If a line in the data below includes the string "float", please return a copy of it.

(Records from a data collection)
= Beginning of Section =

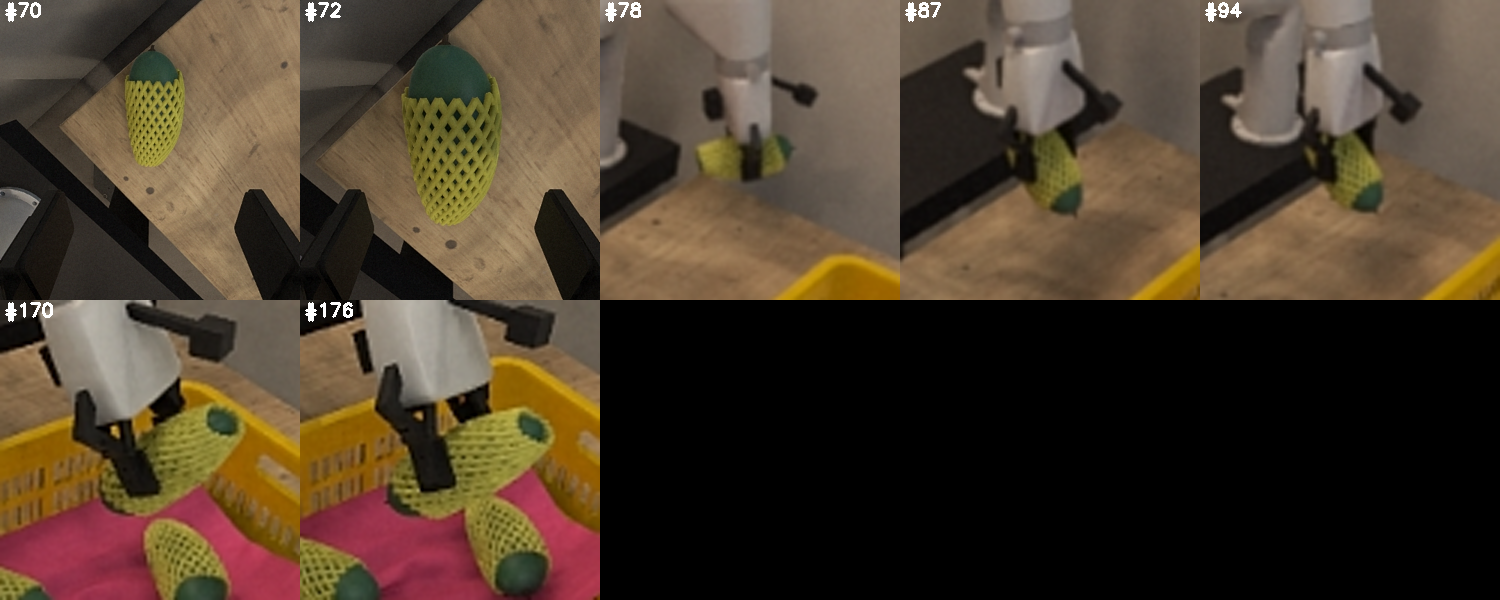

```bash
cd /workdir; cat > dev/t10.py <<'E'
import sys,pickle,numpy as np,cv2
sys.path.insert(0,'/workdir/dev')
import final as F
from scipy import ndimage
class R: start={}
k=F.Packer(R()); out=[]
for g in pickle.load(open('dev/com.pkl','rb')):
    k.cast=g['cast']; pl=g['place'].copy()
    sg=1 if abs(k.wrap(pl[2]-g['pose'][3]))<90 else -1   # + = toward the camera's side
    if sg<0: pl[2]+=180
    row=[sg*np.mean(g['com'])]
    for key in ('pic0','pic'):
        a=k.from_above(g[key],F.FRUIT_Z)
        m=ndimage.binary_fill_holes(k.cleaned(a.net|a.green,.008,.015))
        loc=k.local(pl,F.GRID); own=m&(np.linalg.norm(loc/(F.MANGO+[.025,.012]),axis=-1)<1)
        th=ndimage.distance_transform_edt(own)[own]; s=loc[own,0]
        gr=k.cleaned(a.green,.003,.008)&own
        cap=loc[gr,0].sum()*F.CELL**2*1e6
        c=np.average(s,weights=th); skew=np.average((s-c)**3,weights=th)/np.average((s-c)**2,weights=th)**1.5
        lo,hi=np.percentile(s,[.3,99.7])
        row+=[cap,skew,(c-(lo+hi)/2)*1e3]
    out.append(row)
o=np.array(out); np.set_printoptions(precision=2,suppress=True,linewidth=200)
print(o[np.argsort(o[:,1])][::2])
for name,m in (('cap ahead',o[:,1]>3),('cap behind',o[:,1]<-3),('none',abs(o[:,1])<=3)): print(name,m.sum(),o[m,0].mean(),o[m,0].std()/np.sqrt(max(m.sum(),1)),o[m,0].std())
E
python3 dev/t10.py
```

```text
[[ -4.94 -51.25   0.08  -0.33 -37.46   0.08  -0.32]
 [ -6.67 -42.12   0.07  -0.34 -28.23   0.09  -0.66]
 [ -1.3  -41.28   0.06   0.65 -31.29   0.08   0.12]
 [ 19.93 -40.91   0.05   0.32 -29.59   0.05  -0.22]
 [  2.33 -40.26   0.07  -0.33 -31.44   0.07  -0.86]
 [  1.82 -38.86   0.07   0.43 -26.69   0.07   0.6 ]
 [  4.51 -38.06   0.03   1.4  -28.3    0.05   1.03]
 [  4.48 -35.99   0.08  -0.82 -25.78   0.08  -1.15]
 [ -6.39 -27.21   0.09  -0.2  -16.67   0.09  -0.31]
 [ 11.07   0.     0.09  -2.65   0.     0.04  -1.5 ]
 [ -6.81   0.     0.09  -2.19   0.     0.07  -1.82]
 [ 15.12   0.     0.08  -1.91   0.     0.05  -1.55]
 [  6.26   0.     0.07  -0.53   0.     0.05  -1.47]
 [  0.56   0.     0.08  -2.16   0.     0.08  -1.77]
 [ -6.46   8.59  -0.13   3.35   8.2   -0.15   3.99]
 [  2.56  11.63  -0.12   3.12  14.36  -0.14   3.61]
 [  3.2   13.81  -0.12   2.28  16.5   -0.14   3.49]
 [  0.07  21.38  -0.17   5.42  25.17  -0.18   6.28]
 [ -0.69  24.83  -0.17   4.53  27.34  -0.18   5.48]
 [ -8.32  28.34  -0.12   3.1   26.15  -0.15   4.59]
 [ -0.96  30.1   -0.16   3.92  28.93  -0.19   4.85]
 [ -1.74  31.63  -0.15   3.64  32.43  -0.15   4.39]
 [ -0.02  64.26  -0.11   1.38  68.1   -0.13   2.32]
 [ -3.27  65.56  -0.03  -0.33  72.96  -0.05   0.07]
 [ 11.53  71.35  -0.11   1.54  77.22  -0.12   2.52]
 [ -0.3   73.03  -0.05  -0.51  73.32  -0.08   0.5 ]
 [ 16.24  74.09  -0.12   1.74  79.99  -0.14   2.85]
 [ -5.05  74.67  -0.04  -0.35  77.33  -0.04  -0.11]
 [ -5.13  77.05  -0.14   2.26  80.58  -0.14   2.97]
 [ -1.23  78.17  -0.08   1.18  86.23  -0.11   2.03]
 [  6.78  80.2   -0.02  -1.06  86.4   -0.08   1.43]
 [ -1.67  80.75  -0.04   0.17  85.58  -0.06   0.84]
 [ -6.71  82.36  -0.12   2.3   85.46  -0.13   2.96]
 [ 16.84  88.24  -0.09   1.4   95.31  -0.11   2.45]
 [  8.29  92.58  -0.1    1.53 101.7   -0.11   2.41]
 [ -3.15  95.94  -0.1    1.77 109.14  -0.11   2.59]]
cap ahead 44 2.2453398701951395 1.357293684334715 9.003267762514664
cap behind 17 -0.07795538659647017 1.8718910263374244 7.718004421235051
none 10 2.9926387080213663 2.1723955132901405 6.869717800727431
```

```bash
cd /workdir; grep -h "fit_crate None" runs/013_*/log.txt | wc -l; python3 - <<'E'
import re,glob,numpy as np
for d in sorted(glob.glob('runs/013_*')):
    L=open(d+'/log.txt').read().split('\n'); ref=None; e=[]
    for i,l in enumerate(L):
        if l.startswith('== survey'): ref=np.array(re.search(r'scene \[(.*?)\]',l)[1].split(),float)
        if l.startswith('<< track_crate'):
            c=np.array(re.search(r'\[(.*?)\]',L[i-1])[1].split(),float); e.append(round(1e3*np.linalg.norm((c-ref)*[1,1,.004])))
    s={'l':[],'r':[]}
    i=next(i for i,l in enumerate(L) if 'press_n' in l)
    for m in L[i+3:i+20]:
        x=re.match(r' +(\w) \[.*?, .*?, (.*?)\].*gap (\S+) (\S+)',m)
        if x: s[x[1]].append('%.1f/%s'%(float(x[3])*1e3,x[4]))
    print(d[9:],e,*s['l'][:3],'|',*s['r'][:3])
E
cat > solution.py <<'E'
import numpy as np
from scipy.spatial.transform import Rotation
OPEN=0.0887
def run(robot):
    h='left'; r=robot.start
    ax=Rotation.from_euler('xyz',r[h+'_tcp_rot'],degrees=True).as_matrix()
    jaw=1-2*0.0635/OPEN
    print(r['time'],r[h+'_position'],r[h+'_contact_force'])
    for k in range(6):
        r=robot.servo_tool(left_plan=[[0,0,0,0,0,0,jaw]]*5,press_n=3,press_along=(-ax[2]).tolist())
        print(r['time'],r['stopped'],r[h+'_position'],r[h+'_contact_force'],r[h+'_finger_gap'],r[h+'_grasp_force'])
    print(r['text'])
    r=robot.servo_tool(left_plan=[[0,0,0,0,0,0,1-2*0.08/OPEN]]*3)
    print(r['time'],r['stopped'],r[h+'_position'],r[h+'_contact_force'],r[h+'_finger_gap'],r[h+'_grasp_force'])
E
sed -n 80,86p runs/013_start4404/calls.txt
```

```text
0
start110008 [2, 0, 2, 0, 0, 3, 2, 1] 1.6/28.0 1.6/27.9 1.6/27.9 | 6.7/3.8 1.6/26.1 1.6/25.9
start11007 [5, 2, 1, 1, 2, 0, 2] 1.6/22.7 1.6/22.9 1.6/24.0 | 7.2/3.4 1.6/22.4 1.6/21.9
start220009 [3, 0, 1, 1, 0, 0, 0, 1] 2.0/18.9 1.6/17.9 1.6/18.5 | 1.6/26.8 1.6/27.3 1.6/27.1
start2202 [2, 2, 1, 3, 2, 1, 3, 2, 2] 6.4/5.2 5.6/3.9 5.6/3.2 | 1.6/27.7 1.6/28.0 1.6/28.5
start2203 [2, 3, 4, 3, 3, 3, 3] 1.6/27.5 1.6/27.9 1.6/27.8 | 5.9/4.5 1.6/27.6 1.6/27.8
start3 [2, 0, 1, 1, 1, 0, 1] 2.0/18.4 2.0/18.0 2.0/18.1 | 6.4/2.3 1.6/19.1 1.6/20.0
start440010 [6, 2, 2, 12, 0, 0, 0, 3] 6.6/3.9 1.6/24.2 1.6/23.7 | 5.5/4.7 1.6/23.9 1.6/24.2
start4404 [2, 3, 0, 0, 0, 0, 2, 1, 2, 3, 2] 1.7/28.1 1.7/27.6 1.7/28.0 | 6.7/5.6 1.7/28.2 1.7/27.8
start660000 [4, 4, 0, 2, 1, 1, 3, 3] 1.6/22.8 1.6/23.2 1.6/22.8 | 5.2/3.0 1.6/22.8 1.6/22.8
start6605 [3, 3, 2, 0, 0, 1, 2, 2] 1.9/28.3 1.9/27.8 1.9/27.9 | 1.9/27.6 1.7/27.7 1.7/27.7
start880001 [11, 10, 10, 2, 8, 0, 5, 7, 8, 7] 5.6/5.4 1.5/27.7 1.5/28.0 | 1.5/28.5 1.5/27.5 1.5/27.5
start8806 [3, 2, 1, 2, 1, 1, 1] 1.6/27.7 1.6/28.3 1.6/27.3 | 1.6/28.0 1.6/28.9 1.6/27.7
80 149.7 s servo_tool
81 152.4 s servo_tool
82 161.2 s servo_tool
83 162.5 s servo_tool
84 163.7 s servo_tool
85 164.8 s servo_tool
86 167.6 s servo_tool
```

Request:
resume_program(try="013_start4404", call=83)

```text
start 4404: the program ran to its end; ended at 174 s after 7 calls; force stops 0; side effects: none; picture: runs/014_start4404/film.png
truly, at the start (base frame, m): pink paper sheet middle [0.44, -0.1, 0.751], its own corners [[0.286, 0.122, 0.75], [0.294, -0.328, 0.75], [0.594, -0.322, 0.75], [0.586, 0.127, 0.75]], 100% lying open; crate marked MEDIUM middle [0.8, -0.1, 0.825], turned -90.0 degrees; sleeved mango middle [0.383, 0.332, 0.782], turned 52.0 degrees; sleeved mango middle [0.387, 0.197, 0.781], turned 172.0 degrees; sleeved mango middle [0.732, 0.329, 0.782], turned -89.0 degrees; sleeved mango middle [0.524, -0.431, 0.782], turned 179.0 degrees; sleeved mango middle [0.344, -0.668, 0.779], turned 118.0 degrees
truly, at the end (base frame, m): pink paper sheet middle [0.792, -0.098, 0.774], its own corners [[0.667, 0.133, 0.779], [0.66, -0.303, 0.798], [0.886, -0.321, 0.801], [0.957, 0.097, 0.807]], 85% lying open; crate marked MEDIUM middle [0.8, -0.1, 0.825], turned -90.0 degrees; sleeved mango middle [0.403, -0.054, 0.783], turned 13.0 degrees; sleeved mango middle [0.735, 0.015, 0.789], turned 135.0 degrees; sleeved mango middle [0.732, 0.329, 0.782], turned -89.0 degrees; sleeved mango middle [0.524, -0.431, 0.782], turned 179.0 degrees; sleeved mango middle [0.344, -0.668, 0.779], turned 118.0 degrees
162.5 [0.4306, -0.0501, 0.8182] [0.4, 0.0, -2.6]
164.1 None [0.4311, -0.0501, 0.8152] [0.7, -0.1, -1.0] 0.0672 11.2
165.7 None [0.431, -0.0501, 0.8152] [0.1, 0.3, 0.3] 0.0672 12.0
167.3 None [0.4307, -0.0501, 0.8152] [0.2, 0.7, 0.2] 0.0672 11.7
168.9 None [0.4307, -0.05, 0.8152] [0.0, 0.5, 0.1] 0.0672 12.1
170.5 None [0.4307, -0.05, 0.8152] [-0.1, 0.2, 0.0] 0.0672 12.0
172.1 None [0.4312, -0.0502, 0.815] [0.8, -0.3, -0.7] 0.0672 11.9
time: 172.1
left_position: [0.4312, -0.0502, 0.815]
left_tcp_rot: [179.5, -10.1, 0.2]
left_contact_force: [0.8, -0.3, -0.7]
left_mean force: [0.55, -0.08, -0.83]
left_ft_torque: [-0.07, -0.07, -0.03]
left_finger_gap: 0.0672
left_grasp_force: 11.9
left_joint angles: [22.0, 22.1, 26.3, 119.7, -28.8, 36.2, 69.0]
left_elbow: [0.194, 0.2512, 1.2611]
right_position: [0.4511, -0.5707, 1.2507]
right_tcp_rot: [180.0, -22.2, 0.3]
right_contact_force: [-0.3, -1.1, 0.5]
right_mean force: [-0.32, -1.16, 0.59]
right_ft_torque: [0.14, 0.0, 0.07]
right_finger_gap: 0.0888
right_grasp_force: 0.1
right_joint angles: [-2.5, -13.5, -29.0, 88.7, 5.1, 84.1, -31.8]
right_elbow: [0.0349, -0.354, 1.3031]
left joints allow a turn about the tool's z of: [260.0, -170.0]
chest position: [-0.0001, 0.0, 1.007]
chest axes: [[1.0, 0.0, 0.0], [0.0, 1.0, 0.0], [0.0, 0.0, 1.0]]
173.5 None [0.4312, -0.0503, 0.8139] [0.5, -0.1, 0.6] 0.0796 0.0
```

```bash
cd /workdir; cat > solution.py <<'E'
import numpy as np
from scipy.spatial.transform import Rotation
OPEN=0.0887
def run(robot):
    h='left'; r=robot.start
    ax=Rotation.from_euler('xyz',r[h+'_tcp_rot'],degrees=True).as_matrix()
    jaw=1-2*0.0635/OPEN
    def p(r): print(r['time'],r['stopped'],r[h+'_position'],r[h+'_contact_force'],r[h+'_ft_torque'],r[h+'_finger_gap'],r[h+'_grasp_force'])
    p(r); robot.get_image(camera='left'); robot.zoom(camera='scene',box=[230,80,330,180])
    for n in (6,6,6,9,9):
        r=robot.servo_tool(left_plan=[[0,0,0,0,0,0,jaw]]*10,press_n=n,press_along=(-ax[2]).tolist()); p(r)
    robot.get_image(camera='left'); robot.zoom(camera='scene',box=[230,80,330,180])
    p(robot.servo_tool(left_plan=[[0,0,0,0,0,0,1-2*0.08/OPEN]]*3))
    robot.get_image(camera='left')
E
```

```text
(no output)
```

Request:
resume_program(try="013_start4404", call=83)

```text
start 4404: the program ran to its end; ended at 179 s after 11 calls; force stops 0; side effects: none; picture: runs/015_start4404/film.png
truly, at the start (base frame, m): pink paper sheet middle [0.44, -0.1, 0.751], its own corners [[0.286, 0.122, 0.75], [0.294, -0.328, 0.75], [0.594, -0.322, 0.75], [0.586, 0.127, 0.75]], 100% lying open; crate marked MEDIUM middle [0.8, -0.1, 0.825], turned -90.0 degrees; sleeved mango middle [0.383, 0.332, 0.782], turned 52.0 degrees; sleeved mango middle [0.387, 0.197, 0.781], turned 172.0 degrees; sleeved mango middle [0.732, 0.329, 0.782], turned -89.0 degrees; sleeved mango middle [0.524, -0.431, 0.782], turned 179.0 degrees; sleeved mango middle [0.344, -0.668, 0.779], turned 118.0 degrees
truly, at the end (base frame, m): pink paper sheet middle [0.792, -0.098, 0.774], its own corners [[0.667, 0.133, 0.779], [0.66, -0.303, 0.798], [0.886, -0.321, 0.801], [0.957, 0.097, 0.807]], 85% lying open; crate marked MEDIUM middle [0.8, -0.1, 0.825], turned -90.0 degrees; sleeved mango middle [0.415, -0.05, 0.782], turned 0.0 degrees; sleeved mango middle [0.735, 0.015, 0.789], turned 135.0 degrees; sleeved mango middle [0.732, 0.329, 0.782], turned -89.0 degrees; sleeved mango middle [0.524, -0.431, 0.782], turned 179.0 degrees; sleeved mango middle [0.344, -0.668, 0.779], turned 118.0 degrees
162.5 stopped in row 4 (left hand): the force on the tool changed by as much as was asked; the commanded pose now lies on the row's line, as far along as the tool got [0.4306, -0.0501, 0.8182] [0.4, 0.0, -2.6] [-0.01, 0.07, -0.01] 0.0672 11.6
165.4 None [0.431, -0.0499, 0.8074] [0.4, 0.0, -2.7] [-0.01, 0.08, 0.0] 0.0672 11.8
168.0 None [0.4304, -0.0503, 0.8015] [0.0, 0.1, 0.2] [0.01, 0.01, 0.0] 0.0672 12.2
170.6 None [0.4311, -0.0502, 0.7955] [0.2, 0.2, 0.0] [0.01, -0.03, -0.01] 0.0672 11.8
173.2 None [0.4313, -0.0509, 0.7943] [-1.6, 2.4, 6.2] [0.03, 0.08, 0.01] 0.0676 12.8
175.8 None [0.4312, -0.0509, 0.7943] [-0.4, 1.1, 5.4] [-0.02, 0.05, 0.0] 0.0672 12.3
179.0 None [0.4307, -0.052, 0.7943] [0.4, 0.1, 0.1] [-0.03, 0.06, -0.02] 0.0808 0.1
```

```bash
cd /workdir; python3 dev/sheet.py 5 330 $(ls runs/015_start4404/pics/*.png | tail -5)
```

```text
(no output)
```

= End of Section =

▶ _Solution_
        if l.startswith('== survey'): ref=np.array(re.search(r'scene \[(.*?)\]',l)[1].split(),float)
            c=np.array(re.search(r'\[(.*?)\]',L[i-1])[1].split(),float); e.append(round(1e3*np.linalg.norm((c-ref)*[1,1,.004])))
        if x: s[x[1]].append('%.1f/%s'%(float(x[3])*1e3,x[4]))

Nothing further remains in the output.